ГЛАВА ДВАДЦАТЬ ВОСЬМАЯ

   После двух лет плаванья было особенно приятно идти по Невскому, приглядываясь ко всему, что изменилось в столице. Казанский собор был давно закончен, множе­ство приезжих рассматривало здание, воздвигнутое Воронихиным. Михаил Петрович долго стоял в толпе. Начал ходить дилижанс между Москвой и Петербургом. Лазарев не мог без улыбки смотреть на пышнобородого кондук­тора, истошно трубившего в рог с высоты своего сиденья. Возы с кирпичом преградили дилижансу дорогу, они шли вереницей в Царское Село, где сгорела часть дворца, и впереди возов ехали для порядка два кирасира. На углу рушили трактир, поспешно снимали со стены громадную вывеску «Капернаум» и выволакивали из помещения какие-то бочки. Было объявлено, что по высочайше утвержденному положению лишь пятьдесят трактиров раз­решено содержать в городе, а те, что на Невском, пере­вести на Васильевский остров. В осуждение этого положе­ния говорили: в столице заводят больше роскоши, чем удобств! Возле печальной памяти трактира «Капернаум» стояла толпа его завсегдатаев; плиссовые шапки мелькали вместе со студенческими фуражками и запыленными «ко­телками», а подальше в строгом порядке тянулась очередь куда-то во двор, охраняемый городовым. Оказалось – здесь клеймили весы, гири и аршины, любые «измерения мер», принесенные сюда в узлах или подвезенные возчи­ком. И это было новшеством в Петербурге, гласным конт­ролем над торгашьей совестью. Во избавление от скуки во дворе играла шарманка, и продавец ваксы, положив свой короб на мостовую, рьяно начищал ботинки какому-то чиновнику, ползая у него в ногах.

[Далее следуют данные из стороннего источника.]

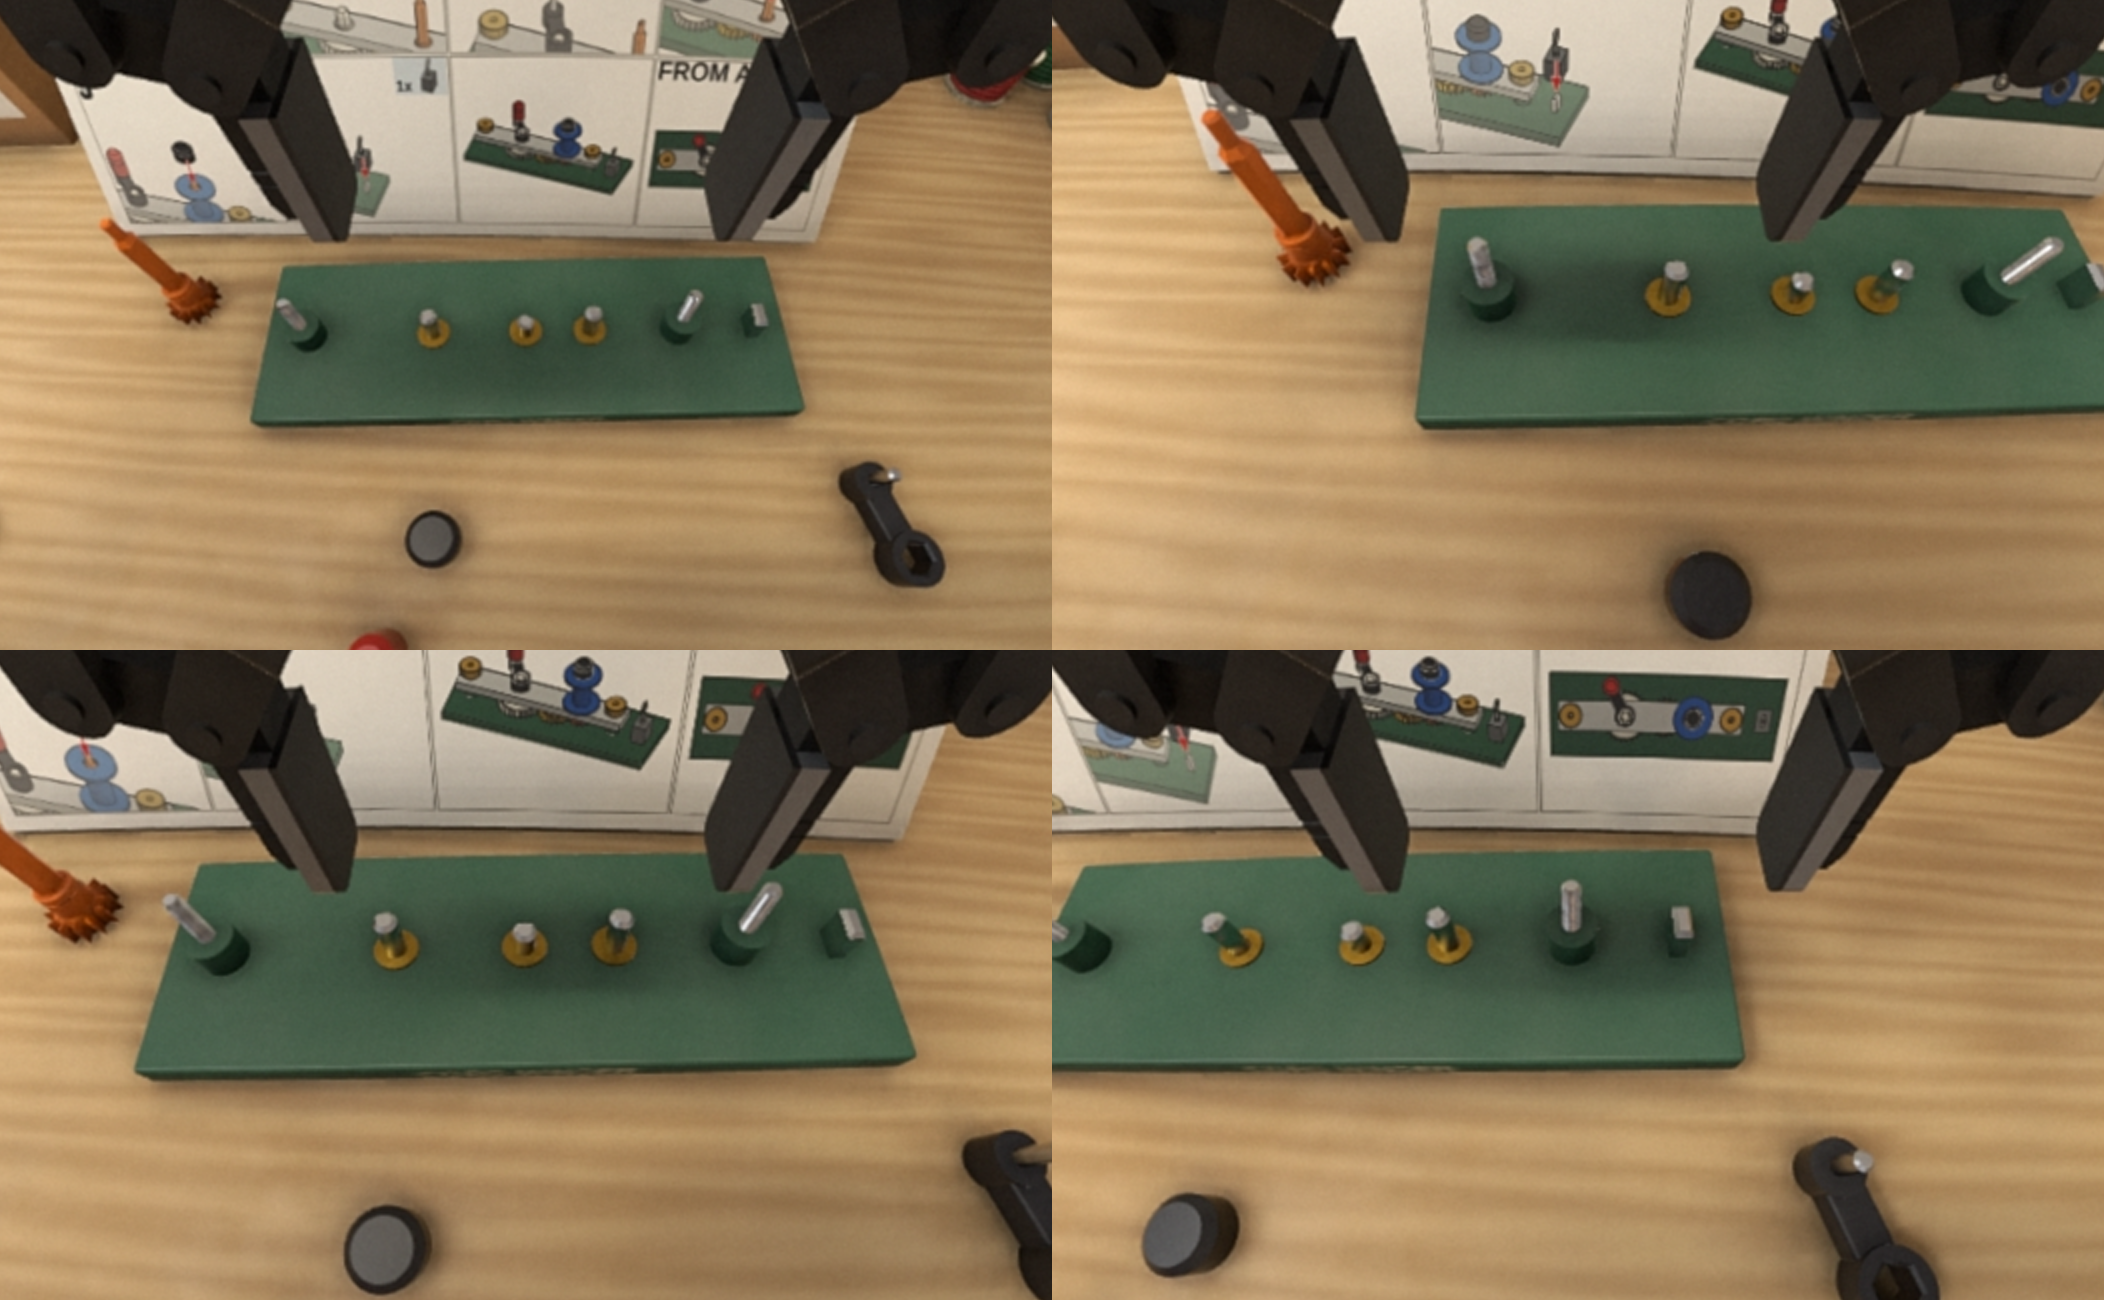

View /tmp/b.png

   Лазарев остановился, усмехнувшись: чего не увидишь в Петербурге, кругом контрасты! Он вспомнил, как уди­вился, когда, подходя на «Мирном» к устью Невы, заме­тил на берегу юрты мезенских рыбаков и возле них оле­ней… Будто жители Лапландии осели в царском граде!
   Какой-то чиновник в толпе толковал по поводу новых порядков:
   – Слишком много у нас было провинциального и, если хотите, московского!
   Лазарев пошел дальше и вскоре приблизился к зданию Публичной библиотеки. Он вошел в главный вход и по­просил служителя проводить его к библиотекарю.
   – Идемте, батюшка-читатель! – воркующим голосом сказал служитель и повел Михаила Петровича в темную глубину коридора.
   Дежурными библиотекарями были в этот день басно­писец Крылов и автор грамматики Востоков. Какой-то старичок в передничке, в тюлевом чепчике с рожками на лысинке встретил Михаила Петровича и отвел в комнату, где принимали библиотекари. Заикающийся Востоков первый поднялся к гостю, невнятно представил ему бас­нописца и поспешил удалиться: он остерегался разгово­ров. Крылов сонливо оглядел моряка, прищурился, чуть покачиваясь, весь какой-то грузный, мягкий, похожий на шар, спросил:
   – Бестужева, небось, хотите прочесть?
   Почему именно Бестужев пришел ему на ум, Михаил
   Петрович догадаться не мог. Наклонившись, он учтиво попросил показать новые английские книги по мореход­ству и, несколько смешавшись, назвал некоторые, не главные из них.
   Но баснописец интересовался посетителем больше, чем названными им книгами, и был, казалось, в явной обиде за Бестужева.
   – А Бестужева читали? – допытывался он.
   – Нет, не приходилось…
   – Как же вы, сударь, о своем морском и не осведом­лены?
   – Да я в плаваньи был два года.
   – Позвольте фамилию. Я что-то не расслышал.
   – Лазарев Михаил Петрович.
   – Да вы, батенька, не ледовую ли эту землю искать ходили?
   – Совершенно верно.
   – Ну и есть эта земля? – затормошил его Крылов, ухватив пухлой рукой посеребренную пуговицу мундира.
   – Есть! – не мог не улыбнуться его неожиданной горячности Лазарев.
   – Так! – взгляд Крылова посветлел, баснописец весь как-то притих и наверное снял бы шляпу в смятении чувств, если бы она была на голове. Лазарев ждал, пока он заговорит, вопросительно глядел на старика.
   – Сядемте! – предложил Крылов, подводя его к крес­лу. – Мир-то больше становится! Вот и еще, благода­рение богу, есть где трудиться потомкам. Стало быть, неправ был английский мореход?
   – Неправ.
   – Ну и что вы оттуда привезли, позвольте узнать, с этой земли?
   – Чучела птиц, всякие коллекции, но главное… больше ста счастливцев, разумею команду кораблей, тех, кто до­стиг материка.
   Крылов его понял:
   – Может быть, это и главное! – согласился он. И опять всполошился, вскидывая на Лазарева взгляд живых, насмешливых, теперь уже лишенных какой-либо сонливости глаз. – А кто знает обо всем этом?